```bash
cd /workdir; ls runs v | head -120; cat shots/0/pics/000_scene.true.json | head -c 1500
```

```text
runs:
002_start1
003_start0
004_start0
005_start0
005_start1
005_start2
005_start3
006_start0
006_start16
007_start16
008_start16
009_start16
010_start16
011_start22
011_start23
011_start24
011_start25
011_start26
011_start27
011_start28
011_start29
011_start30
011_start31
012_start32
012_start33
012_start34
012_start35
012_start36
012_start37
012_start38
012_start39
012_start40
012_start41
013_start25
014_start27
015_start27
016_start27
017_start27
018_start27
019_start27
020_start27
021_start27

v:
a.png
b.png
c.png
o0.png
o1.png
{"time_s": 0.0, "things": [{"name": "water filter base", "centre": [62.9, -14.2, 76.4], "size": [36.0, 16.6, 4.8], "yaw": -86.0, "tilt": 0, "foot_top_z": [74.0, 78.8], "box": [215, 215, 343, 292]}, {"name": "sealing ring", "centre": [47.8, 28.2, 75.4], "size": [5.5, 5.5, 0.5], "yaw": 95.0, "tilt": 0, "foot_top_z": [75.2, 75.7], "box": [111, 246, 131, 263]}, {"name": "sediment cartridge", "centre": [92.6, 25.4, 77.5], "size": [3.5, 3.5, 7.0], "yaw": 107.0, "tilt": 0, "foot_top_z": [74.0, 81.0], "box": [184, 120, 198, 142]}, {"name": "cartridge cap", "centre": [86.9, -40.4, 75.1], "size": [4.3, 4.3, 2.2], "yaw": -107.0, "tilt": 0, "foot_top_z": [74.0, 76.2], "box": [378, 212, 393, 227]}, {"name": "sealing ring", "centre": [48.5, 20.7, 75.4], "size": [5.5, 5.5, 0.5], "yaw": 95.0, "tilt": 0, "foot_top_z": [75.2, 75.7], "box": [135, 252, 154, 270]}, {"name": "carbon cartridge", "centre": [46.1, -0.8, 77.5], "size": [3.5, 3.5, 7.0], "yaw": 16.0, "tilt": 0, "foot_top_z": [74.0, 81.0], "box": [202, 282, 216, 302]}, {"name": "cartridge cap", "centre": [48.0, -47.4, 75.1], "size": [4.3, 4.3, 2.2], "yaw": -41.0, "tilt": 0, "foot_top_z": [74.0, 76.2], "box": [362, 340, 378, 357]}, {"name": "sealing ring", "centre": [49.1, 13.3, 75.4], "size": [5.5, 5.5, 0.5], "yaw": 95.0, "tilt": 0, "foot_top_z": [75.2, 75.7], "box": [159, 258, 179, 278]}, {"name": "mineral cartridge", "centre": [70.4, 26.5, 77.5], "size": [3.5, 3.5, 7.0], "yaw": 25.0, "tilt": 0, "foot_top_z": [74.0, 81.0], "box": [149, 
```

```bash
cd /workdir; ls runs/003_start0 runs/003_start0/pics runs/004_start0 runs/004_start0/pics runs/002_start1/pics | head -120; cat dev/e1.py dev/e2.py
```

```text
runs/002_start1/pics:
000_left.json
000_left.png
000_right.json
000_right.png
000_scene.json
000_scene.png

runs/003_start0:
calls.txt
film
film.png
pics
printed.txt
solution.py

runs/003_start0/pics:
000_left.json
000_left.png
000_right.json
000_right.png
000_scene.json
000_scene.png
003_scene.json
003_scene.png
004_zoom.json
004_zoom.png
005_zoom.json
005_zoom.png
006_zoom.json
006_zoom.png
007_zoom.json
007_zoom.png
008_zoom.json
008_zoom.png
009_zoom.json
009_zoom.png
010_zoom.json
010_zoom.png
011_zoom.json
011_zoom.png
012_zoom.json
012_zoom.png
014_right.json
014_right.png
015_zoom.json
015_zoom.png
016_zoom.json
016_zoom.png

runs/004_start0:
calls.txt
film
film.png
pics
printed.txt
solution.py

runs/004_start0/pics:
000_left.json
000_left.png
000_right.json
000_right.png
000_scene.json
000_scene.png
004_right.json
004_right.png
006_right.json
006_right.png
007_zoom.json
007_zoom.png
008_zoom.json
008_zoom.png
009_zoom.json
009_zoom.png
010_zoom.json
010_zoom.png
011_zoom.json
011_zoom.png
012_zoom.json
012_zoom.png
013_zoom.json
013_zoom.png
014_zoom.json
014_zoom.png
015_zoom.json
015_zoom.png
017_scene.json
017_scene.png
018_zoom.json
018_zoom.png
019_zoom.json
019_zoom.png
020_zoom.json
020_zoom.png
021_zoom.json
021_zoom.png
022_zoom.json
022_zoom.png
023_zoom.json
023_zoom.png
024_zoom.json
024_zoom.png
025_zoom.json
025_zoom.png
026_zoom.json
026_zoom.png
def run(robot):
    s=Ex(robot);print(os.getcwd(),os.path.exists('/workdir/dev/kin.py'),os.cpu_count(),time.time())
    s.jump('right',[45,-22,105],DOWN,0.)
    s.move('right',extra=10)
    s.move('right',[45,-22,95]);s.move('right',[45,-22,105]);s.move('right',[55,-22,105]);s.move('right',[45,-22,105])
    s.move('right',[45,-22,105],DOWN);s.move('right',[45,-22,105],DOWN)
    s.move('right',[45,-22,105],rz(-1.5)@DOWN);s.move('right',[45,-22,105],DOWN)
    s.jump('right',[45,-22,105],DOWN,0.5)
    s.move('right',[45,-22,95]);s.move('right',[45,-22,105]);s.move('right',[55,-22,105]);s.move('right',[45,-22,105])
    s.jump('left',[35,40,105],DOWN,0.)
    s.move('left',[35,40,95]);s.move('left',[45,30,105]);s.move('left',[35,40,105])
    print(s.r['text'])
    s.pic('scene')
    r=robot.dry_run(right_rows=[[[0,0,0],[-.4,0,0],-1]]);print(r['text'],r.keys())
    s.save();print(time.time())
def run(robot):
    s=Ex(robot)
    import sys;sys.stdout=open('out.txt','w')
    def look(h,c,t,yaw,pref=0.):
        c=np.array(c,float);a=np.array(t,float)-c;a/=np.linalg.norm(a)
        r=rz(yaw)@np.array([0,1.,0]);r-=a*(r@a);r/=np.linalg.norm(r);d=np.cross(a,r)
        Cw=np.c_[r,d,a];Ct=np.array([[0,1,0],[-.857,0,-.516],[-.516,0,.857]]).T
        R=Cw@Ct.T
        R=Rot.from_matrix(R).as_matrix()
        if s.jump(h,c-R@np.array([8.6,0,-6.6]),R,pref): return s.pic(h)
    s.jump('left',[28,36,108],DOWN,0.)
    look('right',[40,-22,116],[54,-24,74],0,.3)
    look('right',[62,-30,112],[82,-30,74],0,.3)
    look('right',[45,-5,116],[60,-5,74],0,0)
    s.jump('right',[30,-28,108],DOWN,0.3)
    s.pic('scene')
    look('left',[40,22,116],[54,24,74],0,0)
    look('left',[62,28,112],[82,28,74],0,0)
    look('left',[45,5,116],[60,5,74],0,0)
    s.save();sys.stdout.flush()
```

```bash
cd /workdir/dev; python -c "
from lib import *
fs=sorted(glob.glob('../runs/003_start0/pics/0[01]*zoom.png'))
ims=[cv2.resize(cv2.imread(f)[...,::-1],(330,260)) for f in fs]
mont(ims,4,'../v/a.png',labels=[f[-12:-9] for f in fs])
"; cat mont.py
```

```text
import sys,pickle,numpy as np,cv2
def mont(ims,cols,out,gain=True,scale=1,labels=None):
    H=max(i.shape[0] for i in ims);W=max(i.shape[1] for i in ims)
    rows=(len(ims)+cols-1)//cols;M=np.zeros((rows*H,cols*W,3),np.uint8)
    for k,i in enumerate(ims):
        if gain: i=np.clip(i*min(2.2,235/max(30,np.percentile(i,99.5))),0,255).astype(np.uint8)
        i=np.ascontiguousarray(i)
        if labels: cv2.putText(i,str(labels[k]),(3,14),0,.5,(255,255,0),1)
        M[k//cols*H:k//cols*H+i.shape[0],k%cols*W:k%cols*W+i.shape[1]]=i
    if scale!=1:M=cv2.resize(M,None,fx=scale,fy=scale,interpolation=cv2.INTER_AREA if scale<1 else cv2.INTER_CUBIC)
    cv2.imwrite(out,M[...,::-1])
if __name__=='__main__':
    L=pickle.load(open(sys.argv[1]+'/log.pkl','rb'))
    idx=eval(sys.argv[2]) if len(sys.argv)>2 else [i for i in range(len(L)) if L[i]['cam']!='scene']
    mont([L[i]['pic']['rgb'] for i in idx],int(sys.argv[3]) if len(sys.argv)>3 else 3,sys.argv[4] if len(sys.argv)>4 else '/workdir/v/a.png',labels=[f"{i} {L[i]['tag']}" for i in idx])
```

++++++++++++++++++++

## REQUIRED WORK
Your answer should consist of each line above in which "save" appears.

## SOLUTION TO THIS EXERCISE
    s.save();print(time.time())
    s.save();sys.stdout.flush()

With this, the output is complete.